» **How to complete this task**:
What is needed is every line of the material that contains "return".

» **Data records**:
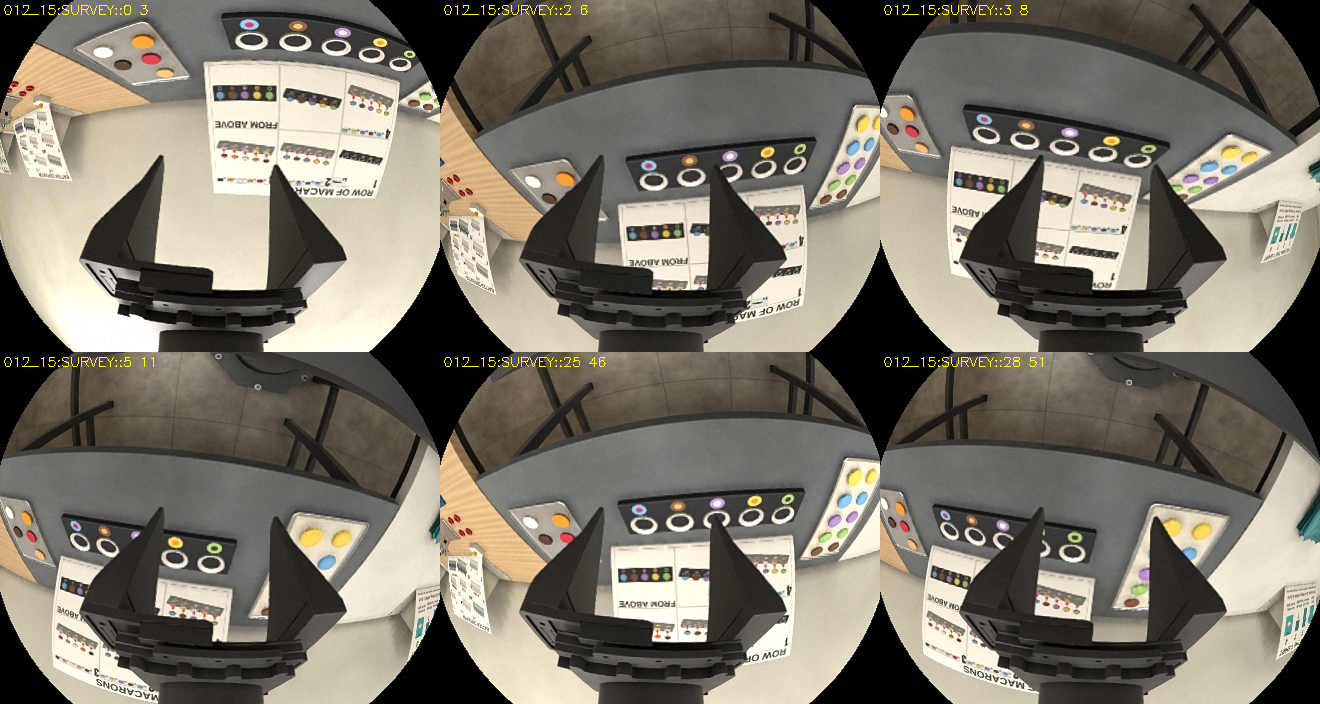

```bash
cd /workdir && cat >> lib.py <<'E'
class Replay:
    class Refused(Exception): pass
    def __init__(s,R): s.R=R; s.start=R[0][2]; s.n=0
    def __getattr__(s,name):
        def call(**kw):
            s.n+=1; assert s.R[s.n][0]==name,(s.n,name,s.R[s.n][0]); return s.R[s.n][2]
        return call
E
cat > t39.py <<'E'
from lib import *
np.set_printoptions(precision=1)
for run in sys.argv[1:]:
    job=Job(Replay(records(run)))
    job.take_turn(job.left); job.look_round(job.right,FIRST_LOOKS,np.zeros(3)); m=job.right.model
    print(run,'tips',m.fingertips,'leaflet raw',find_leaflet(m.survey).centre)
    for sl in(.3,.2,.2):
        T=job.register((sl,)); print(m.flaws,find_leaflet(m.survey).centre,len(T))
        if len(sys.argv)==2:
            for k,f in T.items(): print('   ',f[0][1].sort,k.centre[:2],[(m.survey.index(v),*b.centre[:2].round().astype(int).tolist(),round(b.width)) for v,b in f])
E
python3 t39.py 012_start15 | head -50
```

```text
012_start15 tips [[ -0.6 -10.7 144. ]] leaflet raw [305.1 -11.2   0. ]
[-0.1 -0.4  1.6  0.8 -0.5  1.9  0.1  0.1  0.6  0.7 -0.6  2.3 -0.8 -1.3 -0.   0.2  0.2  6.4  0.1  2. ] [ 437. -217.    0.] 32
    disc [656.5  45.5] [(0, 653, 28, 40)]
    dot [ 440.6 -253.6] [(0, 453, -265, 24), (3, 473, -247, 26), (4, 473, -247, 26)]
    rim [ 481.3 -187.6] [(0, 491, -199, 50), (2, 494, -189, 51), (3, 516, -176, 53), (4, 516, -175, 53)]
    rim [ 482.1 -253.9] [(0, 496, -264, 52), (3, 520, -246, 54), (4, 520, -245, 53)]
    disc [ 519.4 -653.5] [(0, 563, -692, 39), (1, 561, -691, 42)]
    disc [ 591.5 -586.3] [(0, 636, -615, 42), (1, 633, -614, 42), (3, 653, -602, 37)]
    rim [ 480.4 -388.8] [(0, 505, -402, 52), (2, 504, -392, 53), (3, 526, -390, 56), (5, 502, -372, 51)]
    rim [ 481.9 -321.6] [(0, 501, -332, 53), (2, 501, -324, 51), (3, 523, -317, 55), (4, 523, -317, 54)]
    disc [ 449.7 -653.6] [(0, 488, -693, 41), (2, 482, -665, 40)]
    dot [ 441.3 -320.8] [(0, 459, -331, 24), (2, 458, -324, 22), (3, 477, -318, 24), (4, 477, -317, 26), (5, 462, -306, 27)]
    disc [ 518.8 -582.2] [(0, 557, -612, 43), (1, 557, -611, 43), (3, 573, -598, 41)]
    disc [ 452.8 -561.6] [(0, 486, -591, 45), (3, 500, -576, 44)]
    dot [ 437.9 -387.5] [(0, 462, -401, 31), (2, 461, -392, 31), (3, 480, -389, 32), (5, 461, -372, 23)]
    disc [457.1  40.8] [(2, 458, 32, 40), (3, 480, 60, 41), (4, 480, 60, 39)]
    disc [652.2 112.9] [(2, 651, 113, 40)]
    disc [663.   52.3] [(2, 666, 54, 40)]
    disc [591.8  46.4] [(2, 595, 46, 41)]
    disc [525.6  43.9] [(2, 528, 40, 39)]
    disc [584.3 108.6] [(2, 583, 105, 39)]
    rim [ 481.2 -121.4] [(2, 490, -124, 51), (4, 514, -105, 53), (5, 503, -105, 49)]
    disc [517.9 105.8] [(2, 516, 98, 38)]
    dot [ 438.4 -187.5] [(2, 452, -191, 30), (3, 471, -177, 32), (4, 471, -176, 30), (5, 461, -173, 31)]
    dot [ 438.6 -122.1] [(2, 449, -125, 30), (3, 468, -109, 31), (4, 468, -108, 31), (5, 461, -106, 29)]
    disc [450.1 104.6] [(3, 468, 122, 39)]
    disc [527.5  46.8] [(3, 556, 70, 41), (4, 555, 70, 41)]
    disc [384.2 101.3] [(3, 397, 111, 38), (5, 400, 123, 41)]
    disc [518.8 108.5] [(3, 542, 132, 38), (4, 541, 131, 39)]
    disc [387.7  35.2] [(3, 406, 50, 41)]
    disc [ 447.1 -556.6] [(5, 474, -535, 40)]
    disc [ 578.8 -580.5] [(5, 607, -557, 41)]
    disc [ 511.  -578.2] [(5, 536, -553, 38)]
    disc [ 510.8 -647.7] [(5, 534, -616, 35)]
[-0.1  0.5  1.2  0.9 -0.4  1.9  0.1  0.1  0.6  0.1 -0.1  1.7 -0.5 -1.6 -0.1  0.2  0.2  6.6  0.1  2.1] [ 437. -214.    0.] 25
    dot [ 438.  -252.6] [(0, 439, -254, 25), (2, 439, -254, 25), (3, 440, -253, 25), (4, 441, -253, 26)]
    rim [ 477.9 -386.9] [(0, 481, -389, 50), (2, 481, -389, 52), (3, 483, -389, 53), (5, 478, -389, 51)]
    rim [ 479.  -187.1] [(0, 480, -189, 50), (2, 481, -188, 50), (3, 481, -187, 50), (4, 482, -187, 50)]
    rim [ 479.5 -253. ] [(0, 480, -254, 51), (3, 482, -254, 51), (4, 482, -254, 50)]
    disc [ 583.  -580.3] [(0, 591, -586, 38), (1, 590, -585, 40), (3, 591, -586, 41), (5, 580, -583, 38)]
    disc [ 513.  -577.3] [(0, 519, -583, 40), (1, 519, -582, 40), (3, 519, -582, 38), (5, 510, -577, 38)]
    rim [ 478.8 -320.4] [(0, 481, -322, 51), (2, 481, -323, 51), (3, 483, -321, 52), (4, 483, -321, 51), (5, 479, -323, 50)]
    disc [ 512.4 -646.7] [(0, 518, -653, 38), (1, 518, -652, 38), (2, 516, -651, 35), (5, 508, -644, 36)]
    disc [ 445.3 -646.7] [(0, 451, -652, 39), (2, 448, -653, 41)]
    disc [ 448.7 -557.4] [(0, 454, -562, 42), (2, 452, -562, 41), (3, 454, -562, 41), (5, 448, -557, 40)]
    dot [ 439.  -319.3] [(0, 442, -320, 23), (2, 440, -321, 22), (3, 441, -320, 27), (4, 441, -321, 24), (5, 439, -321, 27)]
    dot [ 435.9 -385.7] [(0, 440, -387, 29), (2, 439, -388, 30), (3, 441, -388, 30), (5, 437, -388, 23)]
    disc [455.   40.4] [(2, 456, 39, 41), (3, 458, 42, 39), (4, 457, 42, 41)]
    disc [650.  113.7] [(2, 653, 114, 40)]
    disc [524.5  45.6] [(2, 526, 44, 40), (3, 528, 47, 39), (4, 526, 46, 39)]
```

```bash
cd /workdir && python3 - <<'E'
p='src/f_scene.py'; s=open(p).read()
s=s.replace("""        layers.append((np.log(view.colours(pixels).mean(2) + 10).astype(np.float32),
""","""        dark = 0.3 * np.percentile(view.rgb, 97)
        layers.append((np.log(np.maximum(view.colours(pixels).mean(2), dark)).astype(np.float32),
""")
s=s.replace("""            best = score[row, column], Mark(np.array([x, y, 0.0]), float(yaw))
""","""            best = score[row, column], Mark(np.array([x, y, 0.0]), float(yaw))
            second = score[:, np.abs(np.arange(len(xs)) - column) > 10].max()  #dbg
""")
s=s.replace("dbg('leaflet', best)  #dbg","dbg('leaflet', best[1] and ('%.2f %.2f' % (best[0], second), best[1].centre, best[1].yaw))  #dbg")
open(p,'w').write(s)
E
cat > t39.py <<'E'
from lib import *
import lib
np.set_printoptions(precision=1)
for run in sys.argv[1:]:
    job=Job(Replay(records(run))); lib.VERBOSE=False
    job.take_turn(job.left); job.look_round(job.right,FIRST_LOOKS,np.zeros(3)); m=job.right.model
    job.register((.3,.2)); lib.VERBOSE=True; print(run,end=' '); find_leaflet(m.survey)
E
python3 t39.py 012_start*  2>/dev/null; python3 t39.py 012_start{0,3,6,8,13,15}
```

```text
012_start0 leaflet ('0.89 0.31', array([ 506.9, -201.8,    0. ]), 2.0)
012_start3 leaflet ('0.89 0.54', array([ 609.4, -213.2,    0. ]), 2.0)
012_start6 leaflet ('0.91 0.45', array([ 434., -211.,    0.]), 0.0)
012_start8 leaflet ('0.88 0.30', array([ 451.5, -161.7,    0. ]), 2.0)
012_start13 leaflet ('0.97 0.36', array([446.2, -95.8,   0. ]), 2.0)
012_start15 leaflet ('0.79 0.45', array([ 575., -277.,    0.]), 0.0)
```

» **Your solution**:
            s.n+=1; assert s.R[s.n][0]==name,(s.n,name,s.R[s.n][0]); return s.R[s.n][2]
        return call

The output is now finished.